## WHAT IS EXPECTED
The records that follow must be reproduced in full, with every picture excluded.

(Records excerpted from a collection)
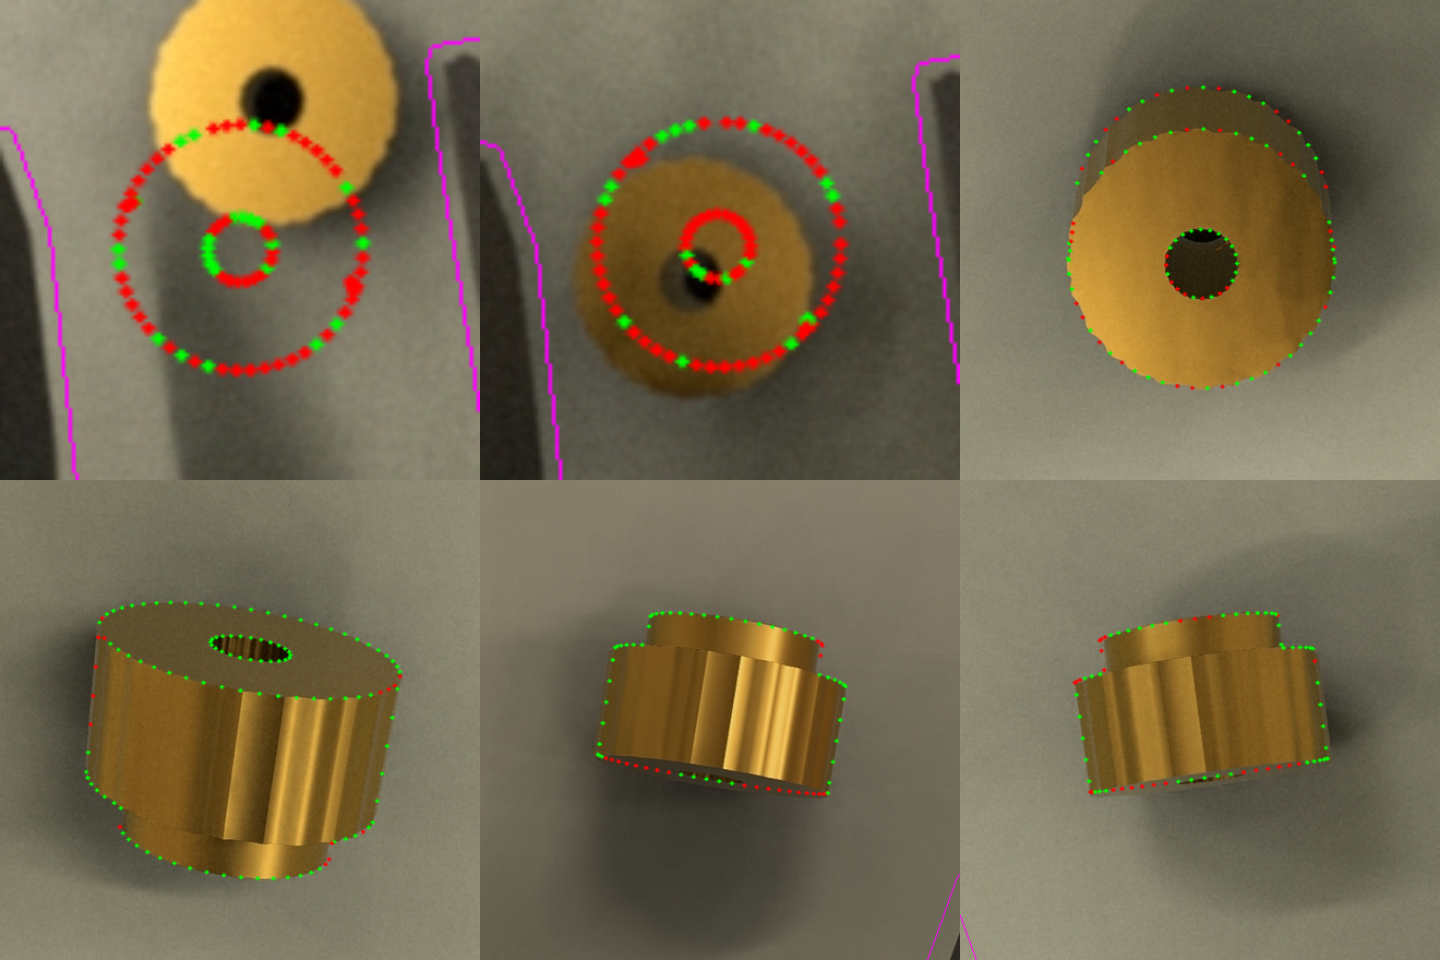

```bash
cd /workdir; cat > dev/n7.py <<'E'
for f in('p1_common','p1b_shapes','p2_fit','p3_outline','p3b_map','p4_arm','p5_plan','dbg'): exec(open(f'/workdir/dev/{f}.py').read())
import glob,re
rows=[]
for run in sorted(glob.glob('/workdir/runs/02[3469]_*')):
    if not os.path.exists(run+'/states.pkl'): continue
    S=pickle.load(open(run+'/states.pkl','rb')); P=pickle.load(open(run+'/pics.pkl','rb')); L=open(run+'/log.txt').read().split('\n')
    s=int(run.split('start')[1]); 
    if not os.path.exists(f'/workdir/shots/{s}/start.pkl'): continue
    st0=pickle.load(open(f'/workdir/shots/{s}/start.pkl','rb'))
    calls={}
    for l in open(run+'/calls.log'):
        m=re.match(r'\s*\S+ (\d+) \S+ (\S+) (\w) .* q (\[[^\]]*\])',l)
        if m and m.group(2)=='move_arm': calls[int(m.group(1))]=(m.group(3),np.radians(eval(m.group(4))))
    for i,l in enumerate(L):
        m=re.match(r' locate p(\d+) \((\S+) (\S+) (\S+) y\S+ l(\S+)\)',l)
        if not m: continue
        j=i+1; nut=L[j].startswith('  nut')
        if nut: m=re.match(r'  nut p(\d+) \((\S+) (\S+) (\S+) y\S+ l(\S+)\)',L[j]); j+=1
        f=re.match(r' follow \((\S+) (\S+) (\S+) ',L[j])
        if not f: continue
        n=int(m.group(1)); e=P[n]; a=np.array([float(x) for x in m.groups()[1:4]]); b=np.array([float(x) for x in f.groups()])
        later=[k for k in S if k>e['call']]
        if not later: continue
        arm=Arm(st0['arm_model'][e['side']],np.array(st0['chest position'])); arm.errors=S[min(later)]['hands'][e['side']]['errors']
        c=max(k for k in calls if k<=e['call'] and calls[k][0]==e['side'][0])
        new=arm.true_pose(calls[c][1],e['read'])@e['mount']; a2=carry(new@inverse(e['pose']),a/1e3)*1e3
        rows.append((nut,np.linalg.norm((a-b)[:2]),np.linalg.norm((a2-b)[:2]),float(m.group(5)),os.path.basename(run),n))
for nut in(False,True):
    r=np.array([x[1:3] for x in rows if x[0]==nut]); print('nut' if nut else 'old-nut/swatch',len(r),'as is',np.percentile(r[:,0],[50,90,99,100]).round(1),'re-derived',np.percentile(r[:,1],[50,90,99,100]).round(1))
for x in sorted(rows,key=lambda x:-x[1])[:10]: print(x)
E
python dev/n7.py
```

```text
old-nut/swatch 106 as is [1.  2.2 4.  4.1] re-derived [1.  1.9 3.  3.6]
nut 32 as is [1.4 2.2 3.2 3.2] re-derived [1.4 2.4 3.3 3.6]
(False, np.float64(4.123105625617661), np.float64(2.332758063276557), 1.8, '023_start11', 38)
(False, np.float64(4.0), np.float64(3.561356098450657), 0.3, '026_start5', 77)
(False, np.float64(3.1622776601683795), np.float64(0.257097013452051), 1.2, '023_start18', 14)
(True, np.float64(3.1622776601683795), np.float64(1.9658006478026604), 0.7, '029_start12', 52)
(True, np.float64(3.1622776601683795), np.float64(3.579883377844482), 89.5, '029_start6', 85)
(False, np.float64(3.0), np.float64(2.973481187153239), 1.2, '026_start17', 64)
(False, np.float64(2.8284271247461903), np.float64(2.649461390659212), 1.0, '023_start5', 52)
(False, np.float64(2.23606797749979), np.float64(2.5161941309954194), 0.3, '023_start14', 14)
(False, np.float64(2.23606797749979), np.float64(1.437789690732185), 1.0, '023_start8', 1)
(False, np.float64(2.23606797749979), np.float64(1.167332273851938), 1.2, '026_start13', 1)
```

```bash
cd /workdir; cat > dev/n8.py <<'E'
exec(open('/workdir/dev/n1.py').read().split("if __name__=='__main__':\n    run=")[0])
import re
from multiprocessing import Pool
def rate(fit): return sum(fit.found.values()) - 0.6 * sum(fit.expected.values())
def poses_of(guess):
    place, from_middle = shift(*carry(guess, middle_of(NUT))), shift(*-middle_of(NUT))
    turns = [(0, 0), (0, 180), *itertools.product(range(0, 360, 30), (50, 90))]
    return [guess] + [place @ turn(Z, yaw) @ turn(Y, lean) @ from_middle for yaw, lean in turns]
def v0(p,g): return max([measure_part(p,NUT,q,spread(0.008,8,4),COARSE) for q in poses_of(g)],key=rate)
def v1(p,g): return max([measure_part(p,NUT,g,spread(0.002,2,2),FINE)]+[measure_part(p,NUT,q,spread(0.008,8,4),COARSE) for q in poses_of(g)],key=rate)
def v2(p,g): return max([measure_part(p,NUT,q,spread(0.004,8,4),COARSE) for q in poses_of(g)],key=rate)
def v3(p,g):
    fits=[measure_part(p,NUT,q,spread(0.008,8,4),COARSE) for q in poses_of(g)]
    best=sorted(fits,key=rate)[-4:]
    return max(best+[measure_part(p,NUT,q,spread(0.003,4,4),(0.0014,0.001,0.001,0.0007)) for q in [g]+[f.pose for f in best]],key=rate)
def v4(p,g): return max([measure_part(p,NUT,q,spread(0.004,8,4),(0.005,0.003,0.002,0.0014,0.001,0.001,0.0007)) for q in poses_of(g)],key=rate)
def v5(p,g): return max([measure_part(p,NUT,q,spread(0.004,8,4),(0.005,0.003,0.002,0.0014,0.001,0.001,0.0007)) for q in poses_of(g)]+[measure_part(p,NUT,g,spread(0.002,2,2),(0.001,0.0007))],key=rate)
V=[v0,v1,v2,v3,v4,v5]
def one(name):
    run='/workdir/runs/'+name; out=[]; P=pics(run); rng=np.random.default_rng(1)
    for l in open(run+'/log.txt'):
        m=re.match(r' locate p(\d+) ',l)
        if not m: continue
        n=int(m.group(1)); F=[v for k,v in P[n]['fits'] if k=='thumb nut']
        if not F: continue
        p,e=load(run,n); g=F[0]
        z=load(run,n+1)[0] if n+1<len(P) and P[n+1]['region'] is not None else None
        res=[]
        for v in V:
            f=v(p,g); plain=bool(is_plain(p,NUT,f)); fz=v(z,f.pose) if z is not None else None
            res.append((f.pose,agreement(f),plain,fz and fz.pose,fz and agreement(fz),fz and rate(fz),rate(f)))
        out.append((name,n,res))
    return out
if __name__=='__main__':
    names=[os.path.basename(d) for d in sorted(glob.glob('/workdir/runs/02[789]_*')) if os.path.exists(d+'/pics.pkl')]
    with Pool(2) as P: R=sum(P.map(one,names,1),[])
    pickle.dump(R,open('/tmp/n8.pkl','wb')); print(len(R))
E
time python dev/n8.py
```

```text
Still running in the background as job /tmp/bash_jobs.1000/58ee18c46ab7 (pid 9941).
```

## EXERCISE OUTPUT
```bash
cd /workdir; cat > dev/n7.py <<'E'
for f in('p1_common','p1b_shapes','p2_fit','p3_outline','p3b_map','p4_arm','p5_plan','dbg'): exec(open(f'/workdir/dev/{f}.py').read())
import glob,re
rows=[]
for run in sorted(glob.glob('/workdir/runs/02[3469]_*')):
    if not os.path.exists(run+'/states.pkl'): continue
    S=pickle.load(open(run+'/states.pkl','rb')); P=pickle.load(open(run+'/pics.pkl','rb')); L=open(run+'/log.txt').read().split('\n')
    s=int(run.split('start')[1]); 
    if not os.path.exists(f'/workdir/shots/{s}/start.pkl'): continue
    st0=pickle.load(open(f'/workdir/shots/{s}/start.pkl','rb'))
    calls={}
    for l in open(run+'/calls.log'):
        m=re.match(r'\s*\S+ (\d+) \S+ (\S+) (\w) .* q (\[[^\]]*\])',l)
        if m and m.group(2)=='move_arm': calls[int(m.group(1))]=(m.group(3),np.radians(eval(m.group(4))))
    for i,l in enumerate(L):
        m=re.match(r' locate p(\d+) \((\S+) (\S+) (\S+) y\S+ l(\S+)\)',l)
        if not m: continue
        j=i+1; nut=L[j].startswith('  nut')
        if nut: m=re.match(r'  nut p(\d+) \((\S+) (\S+) (\S+) y\S+ l(\S+)\)',L[j]); j+=1
        f=re.match(r' follow \((\S+) (\S+) (\S+) ',L[j])
        if not f: continue
        n=int(m.group(1)); e=P[n]; a=np.array([float(x) for x in m.groups()[1:4]]); b=np.array([float(x) for x in f.groups()])
        later=[k for k in S if k>e['call']]
        if not later: continue
        arm=Arm(st0['arm_model'][e['side']],np.array(st0['chest position'])); arm.errors=S[min(later)]['hands'][e['side']]['errors']
        c=max(k for k in calls if k<=e['call'] and calls[k][0]==e['side'][0])
        new=arm.true_pose(calls[c][1],e['read'])@e['mount']; a2=carry(new@inverse(e['pose']),a/1e3)*1e3
        rows.append((nut,np.linalg.norm((a-b)[:2]),np.linalg.norm((a2-b)[:2]),float(m.group(5)),os.path.basename(run),n))
for nut in(False,True):
    r=np.array([x[1:3] for x in rows if x[0]==nut]); print('nut' if nut else 'old-nut/swatch',len(r),'as is',np.percentile(r[:,0],[50,90,99,100]).round(1),'re-derived',np.percentile(r[:,1],[50,90,99,100]).round(1))
for x in sorted(rows,key=lambda x:-x[1])[:10]: print(x)
E
python dev/n7.py
```

```text
old-nut/swatch 106 as is [1.  2.2 4.  4.1] re-derived [1.  1.9 3.  3.6]
nut 32 as is [1.4 2.2 3.2 3.2] re-derived [1.4 2.4 3.3 3.6]
(False, np.float64(4.123105625617661), np.float64(2.332758063276557), 1.8, '023_start11', 38)
(False, np.float64(4.0), np.float64(3.561356098450657), 0.3, '026_start5', 77)
(False, np.float64(3.1622776601683795), np.float64(0.257097013452051), 1.2, '023_start18', 14)
(True, np.float64(3.1622776601683795), np.float64(1.9658006478026604), 0.7, '029_start12', 52)
(True, np.float64(3.1622776601683795), np.float64(3.579883377844482), 89.5, '029_start6', 85)
(False, np.float64(3.0), np.float64(2.973481187153239), 1.2, '026_start17', 64)
(False, np.float64(2.8284271247461903), np.float64(2.649461390659212), 1.0, '023_start5', 52)
(False, np.float64(2.23606797749979), np.float64(2.5161941309954194), 0.3, '023_start14', 14)
(False, np.float64(2.23606797749979), np.float64(1.437789690732185), 1.0, '023_start8', 1)
(False, np.float64(2.23606797749979), np.float64(1.167332273851938), 1.2, '026_start13', 1)
```

```bash
cd /workdir; cat > dev/n8.py <<'E'
exec(open('/workdir/dev/n1.py').read().split("if __name__=='__main__':\n    run=")[0])
import re
from multiprocessing import Pool
def rate(fit): return sum(fit.found.values()) - 0.6 * sum(fit.expected.values())
def poses_of(guess):
    place, from_middle = shift(*carry(guess, middle_of(NUT))), shift(*-middle_of(NUT))
    turns = [(0, 0), (0, 180), *itertools.product(range(0, 360, 30), (50, 90))]
    return [guess] + [place @ turn(Z, yaw) @ turn(Y, lean) @ from_middle for yaw, lean in turns]
def v0(p,g): return max([measure_part(p,NUT,q,spread(0.008,8,4),COARSE) for q in poses_of(g)],key=rate)
def v1(p,g): return max([measure_part(p,NUT,g,spread(0.002,2,2),FINE)]+[measure_part(p,NUT,q,spread(0.008,8,4),COARSE) for q in poses_of(g)],key=rate)
def v2(p,g): return max([measure_part(p,NUT,q,spread(0.004,8,4),COARSE) for q in poses_of(g)],key=rate)
def v3(p,g):
    fits=[measure_part(p,NUT,q,spread(0.008,8,4),COARSE) for q in poses_of(g)]
    best=sorted(fits,key=rate)[-4:]
    return max(best+[measure_part(p,NUT,q,spread(0.003,4,4),(0.0014,0.001,0.001,0.0007)) for q in [g]+[f.pose for f in best]],key=rate)
def v4(p,g): return max([measure_part(p,NUT,q,spread(0.004,8,4),(0.005,0.003,0.002,0.0014,0.001,0.001,0.0007)) for q in poses_of(g)],key=rate)
def v5(p,g): return max([measure_part(p,NUT,q,spread(0.004,8,4),(0.005,0.003,0.002,0.0014,0.001,0.001,0.0007)) for q in poses_of(g)]+[measure_part(p,NUT,g,spread(0.002,2,2),(0.001,0.0007))],key=rate)
V=[v0,v1,v2,v3,v4,v5]
def one(name):
    run='/workdir/runs/'+name; out=[]; P=pics(run); rng=np.random.default_rng(1)
    for l in open(run+'/log.txt'):
        m=re.match(r' locate p(\d+) ',l)
        if not m: continue
        n=int(m.group(1)); F=[v for k,v in P[n]['fits'] if k=='thumb nut']
        if not F: continue
        p,e=load(run,n); g=F[0]
        z=load(run,n+1)[0] if n+1<len(P) and P[n+1]['region'] is not None else None
        res=[]
        for v in V:
            f=v(p,g); plain=bool(is_plain(p,NUT,f)); fz=v(z,f.pose) if z is not None else None
            res.append((f.pose,agreement(f),plain,fz and fz.pose,fz and agreement(fz),fz and rate(fz),rate(f)))
        out.append((name,n,res))
    return out
if __name__=='__main__':
    names=[os.path.basename(d) for d in sorted(glob.glob('/workdir/runs/02[789]_*')) if os.path.exists(d+'/pics.pkl')]
    with Pool(2) as P: R=sum(P.map(one,names,1),[])
    pickle.dump(R,open('/tmp/n8.pkl','wb')); print(len(R))
E
time python dev/n8.py
```

```text
Still running in the background as job /tmp/bash_jobs.1000/58ee18c46ab7 (pid 9941).
```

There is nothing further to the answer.